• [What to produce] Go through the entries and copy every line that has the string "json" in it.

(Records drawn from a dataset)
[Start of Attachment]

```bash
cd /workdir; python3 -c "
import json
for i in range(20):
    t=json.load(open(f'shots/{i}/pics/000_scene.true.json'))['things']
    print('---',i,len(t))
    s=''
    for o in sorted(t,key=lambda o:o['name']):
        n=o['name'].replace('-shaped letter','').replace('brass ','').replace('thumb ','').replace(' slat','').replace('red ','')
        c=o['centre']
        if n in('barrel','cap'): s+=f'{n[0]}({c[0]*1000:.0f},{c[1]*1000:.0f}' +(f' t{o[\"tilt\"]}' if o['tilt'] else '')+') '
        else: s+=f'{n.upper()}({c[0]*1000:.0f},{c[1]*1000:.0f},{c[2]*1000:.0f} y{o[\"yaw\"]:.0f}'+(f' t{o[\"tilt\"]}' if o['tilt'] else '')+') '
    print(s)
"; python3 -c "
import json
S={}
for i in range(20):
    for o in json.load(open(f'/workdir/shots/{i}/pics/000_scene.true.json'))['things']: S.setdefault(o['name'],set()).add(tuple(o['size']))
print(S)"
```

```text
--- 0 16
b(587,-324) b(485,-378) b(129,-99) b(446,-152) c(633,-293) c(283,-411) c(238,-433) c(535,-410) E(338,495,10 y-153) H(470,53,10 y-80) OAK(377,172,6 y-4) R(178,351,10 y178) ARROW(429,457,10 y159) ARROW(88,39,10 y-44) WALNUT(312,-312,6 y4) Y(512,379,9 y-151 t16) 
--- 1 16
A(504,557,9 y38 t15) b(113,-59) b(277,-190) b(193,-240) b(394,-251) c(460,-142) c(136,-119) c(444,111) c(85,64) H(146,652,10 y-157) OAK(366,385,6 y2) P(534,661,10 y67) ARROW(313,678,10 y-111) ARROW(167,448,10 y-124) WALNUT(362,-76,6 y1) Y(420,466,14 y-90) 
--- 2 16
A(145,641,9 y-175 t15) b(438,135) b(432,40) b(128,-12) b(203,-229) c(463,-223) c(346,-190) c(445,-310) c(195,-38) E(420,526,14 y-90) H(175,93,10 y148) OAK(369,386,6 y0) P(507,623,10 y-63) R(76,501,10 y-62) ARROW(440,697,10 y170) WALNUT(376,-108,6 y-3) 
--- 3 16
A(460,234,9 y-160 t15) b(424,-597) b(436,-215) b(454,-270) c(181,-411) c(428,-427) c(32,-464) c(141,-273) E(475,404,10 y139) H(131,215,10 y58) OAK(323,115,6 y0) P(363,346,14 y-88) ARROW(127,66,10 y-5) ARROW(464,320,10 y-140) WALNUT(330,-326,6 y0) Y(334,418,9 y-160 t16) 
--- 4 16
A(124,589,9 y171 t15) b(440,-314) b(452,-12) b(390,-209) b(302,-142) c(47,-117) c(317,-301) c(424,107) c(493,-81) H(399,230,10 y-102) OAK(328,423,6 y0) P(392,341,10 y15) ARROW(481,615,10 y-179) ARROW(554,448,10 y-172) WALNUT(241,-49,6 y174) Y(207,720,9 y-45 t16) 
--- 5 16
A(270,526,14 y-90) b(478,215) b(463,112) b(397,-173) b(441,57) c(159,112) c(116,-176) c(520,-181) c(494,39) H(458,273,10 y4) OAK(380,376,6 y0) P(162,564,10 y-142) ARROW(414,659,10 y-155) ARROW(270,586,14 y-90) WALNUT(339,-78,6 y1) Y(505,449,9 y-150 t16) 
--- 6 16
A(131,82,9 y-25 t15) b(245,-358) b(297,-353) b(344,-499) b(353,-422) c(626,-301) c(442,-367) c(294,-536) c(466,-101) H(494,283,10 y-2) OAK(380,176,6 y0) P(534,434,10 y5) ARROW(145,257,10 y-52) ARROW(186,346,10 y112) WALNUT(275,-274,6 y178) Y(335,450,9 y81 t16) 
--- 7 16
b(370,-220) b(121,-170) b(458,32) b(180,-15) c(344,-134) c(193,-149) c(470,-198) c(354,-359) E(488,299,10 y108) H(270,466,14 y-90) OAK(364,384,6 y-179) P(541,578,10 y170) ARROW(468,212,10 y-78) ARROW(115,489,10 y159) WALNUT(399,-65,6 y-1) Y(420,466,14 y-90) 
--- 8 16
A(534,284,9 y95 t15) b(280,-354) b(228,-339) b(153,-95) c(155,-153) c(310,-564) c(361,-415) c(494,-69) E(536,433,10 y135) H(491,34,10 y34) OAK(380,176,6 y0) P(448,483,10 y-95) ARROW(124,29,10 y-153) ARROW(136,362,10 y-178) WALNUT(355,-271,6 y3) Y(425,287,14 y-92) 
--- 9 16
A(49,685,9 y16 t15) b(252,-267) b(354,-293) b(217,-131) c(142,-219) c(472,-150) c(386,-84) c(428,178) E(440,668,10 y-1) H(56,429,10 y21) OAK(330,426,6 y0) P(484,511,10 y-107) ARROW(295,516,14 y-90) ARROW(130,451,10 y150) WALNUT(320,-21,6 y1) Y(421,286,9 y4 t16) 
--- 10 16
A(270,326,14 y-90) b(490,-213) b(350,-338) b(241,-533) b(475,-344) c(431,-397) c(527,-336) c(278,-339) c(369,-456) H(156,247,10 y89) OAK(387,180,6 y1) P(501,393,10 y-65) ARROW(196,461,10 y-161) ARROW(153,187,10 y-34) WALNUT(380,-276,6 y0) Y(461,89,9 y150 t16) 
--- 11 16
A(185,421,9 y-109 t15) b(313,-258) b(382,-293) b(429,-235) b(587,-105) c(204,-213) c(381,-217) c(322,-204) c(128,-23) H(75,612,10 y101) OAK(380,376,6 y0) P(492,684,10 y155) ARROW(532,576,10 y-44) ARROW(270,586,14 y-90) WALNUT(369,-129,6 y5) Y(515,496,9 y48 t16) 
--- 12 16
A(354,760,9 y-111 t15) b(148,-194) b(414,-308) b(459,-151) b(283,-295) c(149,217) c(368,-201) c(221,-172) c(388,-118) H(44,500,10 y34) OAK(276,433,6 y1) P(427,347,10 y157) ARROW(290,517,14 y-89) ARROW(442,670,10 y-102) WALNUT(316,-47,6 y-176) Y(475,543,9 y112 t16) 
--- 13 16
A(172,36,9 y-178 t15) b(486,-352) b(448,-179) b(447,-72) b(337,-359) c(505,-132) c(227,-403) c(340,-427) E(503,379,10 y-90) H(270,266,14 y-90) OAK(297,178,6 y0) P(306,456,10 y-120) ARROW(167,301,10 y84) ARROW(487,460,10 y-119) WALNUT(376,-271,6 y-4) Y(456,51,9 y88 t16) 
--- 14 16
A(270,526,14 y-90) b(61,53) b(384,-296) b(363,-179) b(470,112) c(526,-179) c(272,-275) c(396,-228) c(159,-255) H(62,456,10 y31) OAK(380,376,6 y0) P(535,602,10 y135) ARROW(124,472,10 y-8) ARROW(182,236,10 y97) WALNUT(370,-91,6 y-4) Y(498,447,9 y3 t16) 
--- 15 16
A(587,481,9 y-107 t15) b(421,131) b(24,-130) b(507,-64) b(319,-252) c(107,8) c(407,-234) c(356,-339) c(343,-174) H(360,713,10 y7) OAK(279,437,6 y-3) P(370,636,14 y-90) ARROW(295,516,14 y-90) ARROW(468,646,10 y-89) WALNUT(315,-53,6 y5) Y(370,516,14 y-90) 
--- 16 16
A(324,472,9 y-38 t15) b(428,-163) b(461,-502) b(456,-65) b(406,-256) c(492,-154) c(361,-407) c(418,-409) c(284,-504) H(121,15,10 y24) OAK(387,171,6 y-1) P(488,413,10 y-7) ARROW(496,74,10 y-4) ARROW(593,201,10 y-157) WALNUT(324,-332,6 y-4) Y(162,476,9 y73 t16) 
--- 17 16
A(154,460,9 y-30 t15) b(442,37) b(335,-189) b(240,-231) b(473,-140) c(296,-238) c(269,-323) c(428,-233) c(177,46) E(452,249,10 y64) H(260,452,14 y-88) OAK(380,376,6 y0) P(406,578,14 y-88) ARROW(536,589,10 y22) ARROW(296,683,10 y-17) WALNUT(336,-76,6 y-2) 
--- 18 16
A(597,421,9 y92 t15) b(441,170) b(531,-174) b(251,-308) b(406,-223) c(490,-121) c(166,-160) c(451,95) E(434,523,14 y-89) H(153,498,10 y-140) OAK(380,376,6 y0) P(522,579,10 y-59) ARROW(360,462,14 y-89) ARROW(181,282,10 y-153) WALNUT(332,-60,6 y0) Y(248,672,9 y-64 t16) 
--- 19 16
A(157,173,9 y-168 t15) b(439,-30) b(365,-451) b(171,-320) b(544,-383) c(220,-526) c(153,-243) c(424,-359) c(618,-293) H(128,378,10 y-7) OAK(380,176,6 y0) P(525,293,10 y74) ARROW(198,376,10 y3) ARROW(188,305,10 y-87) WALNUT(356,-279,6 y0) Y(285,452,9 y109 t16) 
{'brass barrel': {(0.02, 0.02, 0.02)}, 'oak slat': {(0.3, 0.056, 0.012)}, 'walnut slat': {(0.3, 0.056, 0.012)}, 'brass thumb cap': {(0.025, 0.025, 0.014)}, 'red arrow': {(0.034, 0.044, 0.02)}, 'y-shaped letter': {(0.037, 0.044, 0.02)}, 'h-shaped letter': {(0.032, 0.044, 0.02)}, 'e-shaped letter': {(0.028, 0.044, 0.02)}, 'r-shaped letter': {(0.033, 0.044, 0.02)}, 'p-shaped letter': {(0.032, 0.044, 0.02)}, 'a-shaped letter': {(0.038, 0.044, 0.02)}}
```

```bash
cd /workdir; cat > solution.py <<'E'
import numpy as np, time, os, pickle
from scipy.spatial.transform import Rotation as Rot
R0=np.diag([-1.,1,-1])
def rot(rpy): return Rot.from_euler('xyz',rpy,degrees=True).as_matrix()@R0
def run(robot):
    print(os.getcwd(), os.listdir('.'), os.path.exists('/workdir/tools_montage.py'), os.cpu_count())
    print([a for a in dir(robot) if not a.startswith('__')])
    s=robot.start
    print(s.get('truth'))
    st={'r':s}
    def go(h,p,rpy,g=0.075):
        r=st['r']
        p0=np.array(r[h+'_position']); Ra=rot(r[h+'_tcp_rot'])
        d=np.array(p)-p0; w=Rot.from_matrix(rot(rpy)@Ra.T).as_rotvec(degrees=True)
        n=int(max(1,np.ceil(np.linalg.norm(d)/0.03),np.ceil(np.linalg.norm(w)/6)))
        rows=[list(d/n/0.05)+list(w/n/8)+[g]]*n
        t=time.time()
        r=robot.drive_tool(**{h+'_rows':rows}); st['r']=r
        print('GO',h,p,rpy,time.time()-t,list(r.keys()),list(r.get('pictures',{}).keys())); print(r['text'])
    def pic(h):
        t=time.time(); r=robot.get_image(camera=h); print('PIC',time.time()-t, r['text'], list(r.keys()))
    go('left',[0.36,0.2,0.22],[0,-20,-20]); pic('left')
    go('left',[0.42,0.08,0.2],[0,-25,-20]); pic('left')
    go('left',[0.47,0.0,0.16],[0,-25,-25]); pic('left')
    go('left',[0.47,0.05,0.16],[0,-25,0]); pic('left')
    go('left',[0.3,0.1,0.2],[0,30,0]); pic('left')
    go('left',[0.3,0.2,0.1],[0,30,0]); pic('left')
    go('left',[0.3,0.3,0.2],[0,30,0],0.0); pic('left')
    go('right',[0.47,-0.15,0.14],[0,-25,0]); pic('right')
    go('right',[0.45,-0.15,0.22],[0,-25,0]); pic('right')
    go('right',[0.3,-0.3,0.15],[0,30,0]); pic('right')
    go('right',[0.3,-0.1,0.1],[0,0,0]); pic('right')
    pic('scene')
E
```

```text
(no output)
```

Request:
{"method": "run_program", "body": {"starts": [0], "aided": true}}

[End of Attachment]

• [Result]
import json
    t=json.load(open(f'shots/{i}/pics/000_scene.true.json'))['things']
import json
    for o in json.load(open(f'/workdir/shots/{i}/pics/000_scene.true.json'))['things']: S.setdefault(o['name'],set()).add(tuple(o['size']))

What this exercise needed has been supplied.